At a more complex level there is need to accept the significance and impact of the loss while not denying its inner reality for you. An example might be the unwillingness to accept the cause of the death, such as in a traumatic illness or suicide. These factors must be processed and reflected upon before healing is possible.
The second Task is Working through the Pain of the Grief which is
experienced as a wide range of intense emotions, such as sadness, loneliness, anger, numbness and confusion, individual for each person. This can be exhausting with accompanying concentration problems, so it is important that you the grieving person are patient with yourself and self-caring. The danger lies in denying these powerful feelings, avoiding dealing with them and therefore being able to move on.
The third Task means you need to Adjust to an Environment without the Deceased, that is the loss of the person you knew. The adjustment to a new altered life and will again mean different things to different people. The task of readjustment happens over an extended period of time, and can require both external (such as living alone) and internal (redefining your sense of identity) adjustments. This will often mean learning a new set of skills and tasks.
The final Task is Accepting the Reality of the Loss means that you will need to be willing to process what has happened, and slowly going through facing the enormity of the reality of your changed world and trying to make sense of it. This is about reorienting your connection with the ‘lost’ person while moving forward with life. Finding an appropriate ongoing connection in your emotional life with the deceased, while allowing you to continue living. Again this will mean unique tasks for each person, which allow for thoughts and memories, while simultaneously being involved in new activities, people or relationships.

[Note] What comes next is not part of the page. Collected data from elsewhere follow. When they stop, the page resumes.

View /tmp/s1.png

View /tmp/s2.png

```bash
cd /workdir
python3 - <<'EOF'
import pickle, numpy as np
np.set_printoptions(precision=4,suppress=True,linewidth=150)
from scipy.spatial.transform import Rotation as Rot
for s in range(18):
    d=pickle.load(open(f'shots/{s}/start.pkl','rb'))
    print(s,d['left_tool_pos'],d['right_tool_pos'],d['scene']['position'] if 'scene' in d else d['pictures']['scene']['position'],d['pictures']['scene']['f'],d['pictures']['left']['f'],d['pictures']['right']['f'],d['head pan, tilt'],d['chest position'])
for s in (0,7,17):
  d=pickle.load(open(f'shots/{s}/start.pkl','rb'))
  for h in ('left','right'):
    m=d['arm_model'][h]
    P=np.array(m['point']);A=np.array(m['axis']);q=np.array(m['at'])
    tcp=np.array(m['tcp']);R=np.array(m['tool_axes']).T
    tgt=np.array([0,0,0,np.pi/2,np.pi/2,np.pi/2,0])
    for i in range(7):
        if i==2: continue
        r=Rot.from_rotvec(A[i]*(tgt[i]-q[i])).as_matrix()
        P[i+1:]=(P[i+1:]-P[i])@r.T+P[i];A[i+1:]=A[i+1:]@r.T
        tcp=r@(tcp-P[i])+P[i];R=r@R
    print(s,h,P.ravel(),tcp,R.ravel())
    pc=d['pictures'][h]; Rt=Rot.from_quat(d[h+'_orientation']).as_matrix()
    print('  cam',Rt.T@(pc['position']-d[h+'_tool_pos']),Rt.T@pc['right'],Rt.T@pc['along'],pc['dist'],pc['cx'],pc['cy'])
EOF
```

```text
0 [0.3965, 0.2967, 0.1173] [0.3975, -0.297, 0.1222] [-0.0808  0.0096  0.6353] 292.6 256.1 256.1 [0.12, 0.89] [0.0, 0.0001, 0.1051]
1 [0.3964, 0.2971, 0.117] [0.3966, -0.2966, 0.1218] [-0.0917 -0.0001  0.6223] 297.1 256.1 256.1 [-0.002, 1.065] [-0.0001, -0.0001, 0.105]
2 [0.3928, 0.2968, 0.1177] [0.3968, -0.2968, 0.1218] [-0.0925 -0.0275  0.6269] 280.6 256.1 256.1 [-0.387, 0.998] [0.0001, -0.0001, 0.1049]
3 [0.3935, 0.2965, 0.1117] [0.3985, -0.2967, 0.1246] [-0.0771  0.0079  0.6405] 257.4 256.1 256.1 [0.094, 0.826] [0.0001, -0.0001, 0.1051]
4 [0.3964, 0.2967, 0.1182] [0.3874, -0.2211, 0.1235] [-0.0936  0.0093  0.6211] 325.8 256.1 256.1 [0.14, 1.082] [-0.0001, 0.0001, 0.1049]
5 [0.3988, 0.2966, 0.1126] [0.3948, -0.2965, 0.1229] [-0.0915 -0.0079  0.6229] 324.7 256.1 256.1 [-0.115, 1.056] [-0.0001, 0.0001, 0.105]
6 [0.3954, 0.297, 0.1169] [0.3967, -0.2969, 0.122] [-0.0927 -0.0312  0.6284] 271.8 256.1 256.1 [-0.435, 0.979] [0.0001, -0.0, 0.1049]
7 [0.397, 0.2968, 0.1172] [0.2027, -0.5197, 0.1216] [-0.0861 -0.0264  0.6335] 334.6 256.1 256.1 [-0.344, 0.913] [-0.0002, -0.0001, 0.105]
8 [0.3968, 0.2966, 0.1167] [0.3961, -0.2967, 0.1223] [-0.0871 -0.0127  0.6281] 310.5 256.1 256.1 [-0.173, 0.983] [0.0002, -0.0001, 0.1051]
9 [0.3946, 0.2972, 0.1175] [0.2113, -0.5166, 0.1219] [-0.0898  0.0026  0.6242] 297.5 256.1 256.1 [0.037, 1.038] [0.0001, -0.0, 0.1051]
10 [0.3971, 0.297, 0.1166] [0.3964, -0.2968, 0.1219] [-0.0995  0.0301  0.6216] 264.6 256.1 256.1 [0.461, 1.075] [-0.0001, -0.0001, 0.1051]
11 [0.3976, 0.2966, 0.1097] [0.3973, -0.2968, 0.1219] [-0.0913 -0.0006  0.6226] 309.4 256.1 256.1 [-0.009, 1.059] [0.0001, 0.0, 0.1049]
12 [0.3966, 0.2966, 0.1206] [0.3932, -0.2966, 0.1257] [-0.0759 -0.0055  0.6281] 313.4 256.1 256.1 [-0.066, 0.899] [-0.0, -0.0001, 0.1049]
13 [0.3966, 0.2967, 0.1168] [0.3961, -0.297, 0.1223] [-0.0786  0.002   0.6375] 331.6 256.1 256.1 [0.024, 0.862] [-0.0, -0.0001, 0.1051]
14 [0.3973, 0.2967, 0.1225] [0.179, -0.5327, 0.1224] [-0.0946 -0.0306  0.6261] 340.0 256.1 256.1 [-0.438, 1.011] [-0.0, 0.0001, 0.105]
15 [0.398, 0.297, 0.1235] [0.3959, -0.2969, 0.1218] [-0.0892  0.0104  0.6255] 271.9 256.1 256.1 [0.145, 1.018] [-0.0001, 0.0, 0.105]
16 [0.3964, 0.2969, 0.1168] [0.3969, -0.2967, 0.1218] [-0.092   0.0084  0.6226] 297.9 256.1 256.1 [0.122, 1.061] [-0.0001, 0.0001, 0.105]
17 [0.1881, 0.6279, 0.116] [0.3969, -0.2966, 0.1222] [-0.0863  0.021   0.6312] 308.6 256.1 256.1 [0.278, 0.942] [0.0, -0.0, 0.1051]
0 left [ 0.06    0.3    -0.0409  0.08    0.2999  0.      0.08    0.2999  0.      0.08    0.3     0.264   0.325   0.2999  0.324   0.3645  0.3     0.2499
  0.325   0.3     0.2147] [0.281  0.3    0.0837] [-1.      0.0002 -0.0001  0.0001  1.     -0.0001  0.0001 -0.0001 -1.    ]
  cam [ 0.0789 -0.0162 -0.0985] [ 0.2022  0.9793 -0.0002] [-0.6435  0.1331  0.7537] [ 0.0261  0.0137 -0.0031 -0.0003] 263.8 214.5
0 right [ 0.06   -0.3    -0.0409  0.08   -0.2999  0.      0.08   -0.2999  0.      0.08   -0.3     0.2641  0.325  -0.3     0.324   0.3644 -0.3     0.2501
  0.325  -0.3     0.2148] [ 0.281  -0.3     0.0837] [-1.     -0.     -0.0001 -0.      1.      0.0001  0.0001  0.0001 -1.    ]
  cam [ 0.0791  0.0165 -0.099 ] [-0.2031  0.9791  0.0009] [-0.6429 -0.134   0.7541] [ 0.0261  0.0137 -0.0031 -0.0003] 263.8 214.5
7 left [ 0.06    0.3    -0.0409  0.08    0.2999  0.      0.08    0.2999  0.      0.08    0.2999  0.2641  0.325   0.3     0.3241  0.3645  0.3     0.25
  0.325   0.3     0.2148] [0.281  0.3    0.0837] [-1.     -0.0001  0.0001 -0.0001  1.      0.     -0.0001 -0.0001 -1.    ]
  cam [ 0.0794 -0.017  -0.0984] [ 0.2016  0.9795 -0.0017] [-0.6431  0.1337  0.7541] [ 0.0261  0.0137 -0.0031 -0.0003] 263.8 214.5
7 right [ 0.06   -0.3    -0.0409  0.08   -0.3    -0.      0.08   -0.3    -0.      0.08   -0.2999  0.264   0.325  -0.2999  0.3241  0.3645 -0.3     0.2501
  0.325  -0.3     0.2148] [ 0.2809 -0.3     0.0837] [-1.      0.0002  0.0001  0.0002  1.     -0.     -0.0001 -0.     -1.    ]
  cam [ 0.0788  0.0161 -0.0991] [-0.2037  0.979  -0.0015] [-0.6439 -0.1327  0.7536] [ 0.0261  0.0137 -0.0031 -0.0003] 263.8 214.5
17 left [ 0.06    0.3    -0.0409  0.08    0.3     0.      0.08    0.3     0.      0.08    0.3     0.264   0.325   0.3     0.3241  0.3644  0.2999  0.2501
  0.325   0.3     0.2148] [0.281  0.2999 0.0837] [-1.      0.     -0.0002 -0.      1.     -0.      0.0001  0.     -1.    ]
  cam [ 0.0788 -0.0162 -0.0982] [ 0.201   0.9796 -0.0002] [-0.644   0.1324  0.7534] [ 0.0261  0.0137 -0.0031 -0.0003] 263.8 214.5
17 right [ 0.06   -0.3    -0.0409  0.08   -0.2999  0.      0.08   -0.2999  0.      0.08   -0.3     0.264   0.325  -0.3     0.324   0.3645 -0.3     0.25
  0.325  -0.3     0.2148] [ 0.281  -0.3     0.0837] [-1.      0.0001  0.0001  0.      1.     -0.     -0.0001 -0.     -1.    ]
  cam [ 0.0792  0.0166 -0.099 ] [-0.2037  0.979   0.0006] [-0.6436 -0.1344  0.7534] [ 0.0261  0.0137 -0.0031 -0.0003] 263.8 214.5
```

If this task is not accomplished it is believed it will be difficult for you to fully live and find a new way forward, by learning from the all encompassing pain.
Grief and bereavement as normal adaptations to Loss
Basically Grief and bereavement are seen as normal adaptive responses to loss, and its manifestation dependant on the environment and psychological make-up of the person.
There is a wealth of research in the area of Grief and Loss that provides useful insights to guide you as you try to navigate yourself in this unknown landscape. It is important to recognise that you are experiencing bereavement, so that you are able to process your loss which sometimes is not understood or even recognized as in cases of disenfranchised grief.
How does Bereavement Counselling work?
This is an opportunity to explore your feelings in a non-judgmental space, without worrying whether you will upset the person you are opening up to. Counselling can be the place where you take the first steps as you try to recover yourself in your new reality, to begin to understand your feelings, while learning to adjust and face your future.